Так если Франсуаза Саган чуть не на каждой странице свою Доминику завершает как бесконечно колеблющуюся между нравственностью и безнравственностью, то можно это почесть за уверенное завершение? — Думаю, да.
Точно так же, думаю, можно ответить и насчет самодовольства Доминики.
«Он
[Люк] с нежностью смотрел на Франсуазу. Я смотрела на него. Я не помню, о чем мы говорили. Особенно много говорили Бертран и Франсуаза. Надо сказать, я не могу без ужаса вспоминать всю эту преамбулу. [Преамбулу адюльтера. В эту секунду нанесения на бумагу своего жизне–, вернее, душеописания Доминика нравственна.] В тот момент было достаточно проявить хоть немного осторожности, замкнуться — и я бы ускользнула от него. Зато мне не терпится дойти до того первого раза, когда я была счастлива с ним. Одна мысль, что я опишу эти первые мгновения, вдохну жизнь в слова, наполняет меня радостью горькой и нетерпеливой».Сравните это с презираемыми Доминикой рассказами Катрин о своих любовях, и вы согласитесь, что «писательница» Доминика, не менее чем через три четверти года (как это следует из сюжета) помнящая мельчайшие извивы своих переживаний и столь мастерски, как это мы читаем, передавшая их нам, — вы согласитесь, что Доминика самодовольна: у нее получается играть роль своего автора–якобы–экзистенциалиста.

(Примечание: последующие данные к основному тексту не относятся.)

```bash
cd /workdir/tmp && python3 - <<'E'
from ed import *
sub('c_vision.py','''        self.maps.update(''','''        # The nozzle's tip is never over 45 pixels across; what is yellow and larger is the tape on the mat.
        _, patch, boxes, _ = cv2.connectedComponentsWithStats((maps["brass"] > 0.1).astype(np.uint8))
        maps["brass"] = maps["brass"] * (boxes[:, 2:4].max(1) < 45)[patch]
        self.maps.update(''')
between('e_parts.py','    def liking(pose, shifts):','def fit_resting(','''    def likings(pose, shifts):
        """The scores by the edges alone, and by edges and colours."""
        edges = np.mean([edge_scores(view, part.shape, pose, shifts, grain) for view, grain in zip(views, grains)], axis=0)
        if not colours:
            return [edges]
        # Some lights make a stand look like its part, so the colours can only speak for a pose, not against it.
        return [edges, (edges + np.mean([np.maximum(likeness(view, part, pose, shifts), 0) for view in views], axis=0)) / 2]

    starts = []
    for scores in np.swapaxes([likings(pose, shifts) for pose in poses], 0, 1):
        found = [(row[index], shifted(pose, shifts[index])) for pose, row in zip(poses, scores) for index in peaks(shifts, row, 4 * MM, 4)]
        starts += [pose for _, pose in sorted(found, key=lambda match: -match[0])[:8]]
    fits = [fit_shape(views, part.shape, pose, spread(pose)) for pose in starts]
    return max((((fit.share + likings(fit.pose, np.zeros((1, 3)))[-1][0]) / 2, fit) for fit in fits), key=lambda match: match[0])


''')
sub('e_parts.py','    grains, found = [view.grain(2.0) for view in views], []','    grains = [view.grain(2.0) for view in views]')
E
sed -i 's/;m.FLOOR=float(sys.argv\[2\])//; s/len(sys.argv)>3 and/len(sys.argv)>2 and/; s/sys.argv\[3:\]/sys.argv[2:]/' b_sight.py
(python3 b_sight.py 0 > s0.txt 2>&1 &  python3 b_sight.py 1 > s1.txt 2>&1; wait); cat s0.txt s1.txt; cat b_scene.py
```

Эпиграф, — я еще раз повторю, — тоже работает на это самодовольство героя: они противоположны по достижениям. Героиня–писательница Доминика бесконечно выше Роже Вайана.
Очень показательно и название романа — «Смутная улыбка» — воплощенное противоречие, неустойчивость, межеумочность.
Таков же и конец. Звонок–то Люка Доминике был договор о новой встрече. И Доминика отвечала: «Да, да».
И то, что роман кончается на ее переживании своего одиночества (следовательно, на нравственном моменте), ничего, строго говоря, не значит. Это все — уверенное завершение Франсуазой Саган Доминики как воплощения неустойчивости, экзистенцализма.Итого: гора родила мышь.
Я не берусь судить, явилась ли Франсуаза Саган прототипом Доминики и была ли Саган в 1956 году экзистенциалисткой.
И все–таки
Зато Франсуаза Саган помогла лучше понять пушкинского «Евгения Онегина», его Татьяну, пассивную демонистку.
Кем бы ни была Саган как автор–человек, как автор–творец она явно близка экзистенциализму и своей героине. А Пушкин от Татьяны далек. И не потому, что он мужчина, а Татьяна женщина. А потому, что Татьяна — почти трагическая фигура. Она в сущности отказалась от жизни. И — еще до того, как отказалась от домогавшегося ее Онегина.
Потому ее отказ от Онегина есть не высокоморальности проявление, а давнего пассивного демонизма. То, что Татьяна хочет, есть бегство от общества — в деревню, на кладбище, к могиле няни. Одиночество ее положительный идеал. Он некоторым образом внеобщественен и повторяется в веках: в сентиментализме, в романтизме, в экзистенциализме.
Татьяна, конечно, полюс постоянства по сравнению с Доминикой, полюсом неустойчивости. Но по большому счету обе они — разочарованные в жизни: одна — романтик, другая — экзистенциалист. А Пушкин — реалист. И пусть не смущают его прямые слова: «Татьяны милый идеал»
. Идеал автора литературного произведения нельзя процитировать.Идеал Пушкина в романе «Евгений Онегин» таков: не устроена жизнь, да; но ничего. Пушкин в этом произведении не трагичен. И с этим согласится каждый.
Мне случилось слышать одно анекдотическое подтверждение такому всеобщему — оптимистическому — переживанию романа.
Толкователь был верующий иудей. Он сказал мне, что Пушкин получил посвящение свыше, когда жил в Одессе. — Как?! — воскликнул я. Оказывается, почти в то же время Одессу посетил какой–то значительный иудаистский деятель, когда совершал свое паломничество к святым местам в Палестину. И такое сближение по месту и времени великого учителя иудаизма и будущего великого поэта не могло, мол, быть случайным. Это Божественное проявление. И великий еврей каким–то образом помазал на величие данного русского, Пушкина. И есть отражение этого в финале «Евгения Онегина», самого великого произведения поэта.